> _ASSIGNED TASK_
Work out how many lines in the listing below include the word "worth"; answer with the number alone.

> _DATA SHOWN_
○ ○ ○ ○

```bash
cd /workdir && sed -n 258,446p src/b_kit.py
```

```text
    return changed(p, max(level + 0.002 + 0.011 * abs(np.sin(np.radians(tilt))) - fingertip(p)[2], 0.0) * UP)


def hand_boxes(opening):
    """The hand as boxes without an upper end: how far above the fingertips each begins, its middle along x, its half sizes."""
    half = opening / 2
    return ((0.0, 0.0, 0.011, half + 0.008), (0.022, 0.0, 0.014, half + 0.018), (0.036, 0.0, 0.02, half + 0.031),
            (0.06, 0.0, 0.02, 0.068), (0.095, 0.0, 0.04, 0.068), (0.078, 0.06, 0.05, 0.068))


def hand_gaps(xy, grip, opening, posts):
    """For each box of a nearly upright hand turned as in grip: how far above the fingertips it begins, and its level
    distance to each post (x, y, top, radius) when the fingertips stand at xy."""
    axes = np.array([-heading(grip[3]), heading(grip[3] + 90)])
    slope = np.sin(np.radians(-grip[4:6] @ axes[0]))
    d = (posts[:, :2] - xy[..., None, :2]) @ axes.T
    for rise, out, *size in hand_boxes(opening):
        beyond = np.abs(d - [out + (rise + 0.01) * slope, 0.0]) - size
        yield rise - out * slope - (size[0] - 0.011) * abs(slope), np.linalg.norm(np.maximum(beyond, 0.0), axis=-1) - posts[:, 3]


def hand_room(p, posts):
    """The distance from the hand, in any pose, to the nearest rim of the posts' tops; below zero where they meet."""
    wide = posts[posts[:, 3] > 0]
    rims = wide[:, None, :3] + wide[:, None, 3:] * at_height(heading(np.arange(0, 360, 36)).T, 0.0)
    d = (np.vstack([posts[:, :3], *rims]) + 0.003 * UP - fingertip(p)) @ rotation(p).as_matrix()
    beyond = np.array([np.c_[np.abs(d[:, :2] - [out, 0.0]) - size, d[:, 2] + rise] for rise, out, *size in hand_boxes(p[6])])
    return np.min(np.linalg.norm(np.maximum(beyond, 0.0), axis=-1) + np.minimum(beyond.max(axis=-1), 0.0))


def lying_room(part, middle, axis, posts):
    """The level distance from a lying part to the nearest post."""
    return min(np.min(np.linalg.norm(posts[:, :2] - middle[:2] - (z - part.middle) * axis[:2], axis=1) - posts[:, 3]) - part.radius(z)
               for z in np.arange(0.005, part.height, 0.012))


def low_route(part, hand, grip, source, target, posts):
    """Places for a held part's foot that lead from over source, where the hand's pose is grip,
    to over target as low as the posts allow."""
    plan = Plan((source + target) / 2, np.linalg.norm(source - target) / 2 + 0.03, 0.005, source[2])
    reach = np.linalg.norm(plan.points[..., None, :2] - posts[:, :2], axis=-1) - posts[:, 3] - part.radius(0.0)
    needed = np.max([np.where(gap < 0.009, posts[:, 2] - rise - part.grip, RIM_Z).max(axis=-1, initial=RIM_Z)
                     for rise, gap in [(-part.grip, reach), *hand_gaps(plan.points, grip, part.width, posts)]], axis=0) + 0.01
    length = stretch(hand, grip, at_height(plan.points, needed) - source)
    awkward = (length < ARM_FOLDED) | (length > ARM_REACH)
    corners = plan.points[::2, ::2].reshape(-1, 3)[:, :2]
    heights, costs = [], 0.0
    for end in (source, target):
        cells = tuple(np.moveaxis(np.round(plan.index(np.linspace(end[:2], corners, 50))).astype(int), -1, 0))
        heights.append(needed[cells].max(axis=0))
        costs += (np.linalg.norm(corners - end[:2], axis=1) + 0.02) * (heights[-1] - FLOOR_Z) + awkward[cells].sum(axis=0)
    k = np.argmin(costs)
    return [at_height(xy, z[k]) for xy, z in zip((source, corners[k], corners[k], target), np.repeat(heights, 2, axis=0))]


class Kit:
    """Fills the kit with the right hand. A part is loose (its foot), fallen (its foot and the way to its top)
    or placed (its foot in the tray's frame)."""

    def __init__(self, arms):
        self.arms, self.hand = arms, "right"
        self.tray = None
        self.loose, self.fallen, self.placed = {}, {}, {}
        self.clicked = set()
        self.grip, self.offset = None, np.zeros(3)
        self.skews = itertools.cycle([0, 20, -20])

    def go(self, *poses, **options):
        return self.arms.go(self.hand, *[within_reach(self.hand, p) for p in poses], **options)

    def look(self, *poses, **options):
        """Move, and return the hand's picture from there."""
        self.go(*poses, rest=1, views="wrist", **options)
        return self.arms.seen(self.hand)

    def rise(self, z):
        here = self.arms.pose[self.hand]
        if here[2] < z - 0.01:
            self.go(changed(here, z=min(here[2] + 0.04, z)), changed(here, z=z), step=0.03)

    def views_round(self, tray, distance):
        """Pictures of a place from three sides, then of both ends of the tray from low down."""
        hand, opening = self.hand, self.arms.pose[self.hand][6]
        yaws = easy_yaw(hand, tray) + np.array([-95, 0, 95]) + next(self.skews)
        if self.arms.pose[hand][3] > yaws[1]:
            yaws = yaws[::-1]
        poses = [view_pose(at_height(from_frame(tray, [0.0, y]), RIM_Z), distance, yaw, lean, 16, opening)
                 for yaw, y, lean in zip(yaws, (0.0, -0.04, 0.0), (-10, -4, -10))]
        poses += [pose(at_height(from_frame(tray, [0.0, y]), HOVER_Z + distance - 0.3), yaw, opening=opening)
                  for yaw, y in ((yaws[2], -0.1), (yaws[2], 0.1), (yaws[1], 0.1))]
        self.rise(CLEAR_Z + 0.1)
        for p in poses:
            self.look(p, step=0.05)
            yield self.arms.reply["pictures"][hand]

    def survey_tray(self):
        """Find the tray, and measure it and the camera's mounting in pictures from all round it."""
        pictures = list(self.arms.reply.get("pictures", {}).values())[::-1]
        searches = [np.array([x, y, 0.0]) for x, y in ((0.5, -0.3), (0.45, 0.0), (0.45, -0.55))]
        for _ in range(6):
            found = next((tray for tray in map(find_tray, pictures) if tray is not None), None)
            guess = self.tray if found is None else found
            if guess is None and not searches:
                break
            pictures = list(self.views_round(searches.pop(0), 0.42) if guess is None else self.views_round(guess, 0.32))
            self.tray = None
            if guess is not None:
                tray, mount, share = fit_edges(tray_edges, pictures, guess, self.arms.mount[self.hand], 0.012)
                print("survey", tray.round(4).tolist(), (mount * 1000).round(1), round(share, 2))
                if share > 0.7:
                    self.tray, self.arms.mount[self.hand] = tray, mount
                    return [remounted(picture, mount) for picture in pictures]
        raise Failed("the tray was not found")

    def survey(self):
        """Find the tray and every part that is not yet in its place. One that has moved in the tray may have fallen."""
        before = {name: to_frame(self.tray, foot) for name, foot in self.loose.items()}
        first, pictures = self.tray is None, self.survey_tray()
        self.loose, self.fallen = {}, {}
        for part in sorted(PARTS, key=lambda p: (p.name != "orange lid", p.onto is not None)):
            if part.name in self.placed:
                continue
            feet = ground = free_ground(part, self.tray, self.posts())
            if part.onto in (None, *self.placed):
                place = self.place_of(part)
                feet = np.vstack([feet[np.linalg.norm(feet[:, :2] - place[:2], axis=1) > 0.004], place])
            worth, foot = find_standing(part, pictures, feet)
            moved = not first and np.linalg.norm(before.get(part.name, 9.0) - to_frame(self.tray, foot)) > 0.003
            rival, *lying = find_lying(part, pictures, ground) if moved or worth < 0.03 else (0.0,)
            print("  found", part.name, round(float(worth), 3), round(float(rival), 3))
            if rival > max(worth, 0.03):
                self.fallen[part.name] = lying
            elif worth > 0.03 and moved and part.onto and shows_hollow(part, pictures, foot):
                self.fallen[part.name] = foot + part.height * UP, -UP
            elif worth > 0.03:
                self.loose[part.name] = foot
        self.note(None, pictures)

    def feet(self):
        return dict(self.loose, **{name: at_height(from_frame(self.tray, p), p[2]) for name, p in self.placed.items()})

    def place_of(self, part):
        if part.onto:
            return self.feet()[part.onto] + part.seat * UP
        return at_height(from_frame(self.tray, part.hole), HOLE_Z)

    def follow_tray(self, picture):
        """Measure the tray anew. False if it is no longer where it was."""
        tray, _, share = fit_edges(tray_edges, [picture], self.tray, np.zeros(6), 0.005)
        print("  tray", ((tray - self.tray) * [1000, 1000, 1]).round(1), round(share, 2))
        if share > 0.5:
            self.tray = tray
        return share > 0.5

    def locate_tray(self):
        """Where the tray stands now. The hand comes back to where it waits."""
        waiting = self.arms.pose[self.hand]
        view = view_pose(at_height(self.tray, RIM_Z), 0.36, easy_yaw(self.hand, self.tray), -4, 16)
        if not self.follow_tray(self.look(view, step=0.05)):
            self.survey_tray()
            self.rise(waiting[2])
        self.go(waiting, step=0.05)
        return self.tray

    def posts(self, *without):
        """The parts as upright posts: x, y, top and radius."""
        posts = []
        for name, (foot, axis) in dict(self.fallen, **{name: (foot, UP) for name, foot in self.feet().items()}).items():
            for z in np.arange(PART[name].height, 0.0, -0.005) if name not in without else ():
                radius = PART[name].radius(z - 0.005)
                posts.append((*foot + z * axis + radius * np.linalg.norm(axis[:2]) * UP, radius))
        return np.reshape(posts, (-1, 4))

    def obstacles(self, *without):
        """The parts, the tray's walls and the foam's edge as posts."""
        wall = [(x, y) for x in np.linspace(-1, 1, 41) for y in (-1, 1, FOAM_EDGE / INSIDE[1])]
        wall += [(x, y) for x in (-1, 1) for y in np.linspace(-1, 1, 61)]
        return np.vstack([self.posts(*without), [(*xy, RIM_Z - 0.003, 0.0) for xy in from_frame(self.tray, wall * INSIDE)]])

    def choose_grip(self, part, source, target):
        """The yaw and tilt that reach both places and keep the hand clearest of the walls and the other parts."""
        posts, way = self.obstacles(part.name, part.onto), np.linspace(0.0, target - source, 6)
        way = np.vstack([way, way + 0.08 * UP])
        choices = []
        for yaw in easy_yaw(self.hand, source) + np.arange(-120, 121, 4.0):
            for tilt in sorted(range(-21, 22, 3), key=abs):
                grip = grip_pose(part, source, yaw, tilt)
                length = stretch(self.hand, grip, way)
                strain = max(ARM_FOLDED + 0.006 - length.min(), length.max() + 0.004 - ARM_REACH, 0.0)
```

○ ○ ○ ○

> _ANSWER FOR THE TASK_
6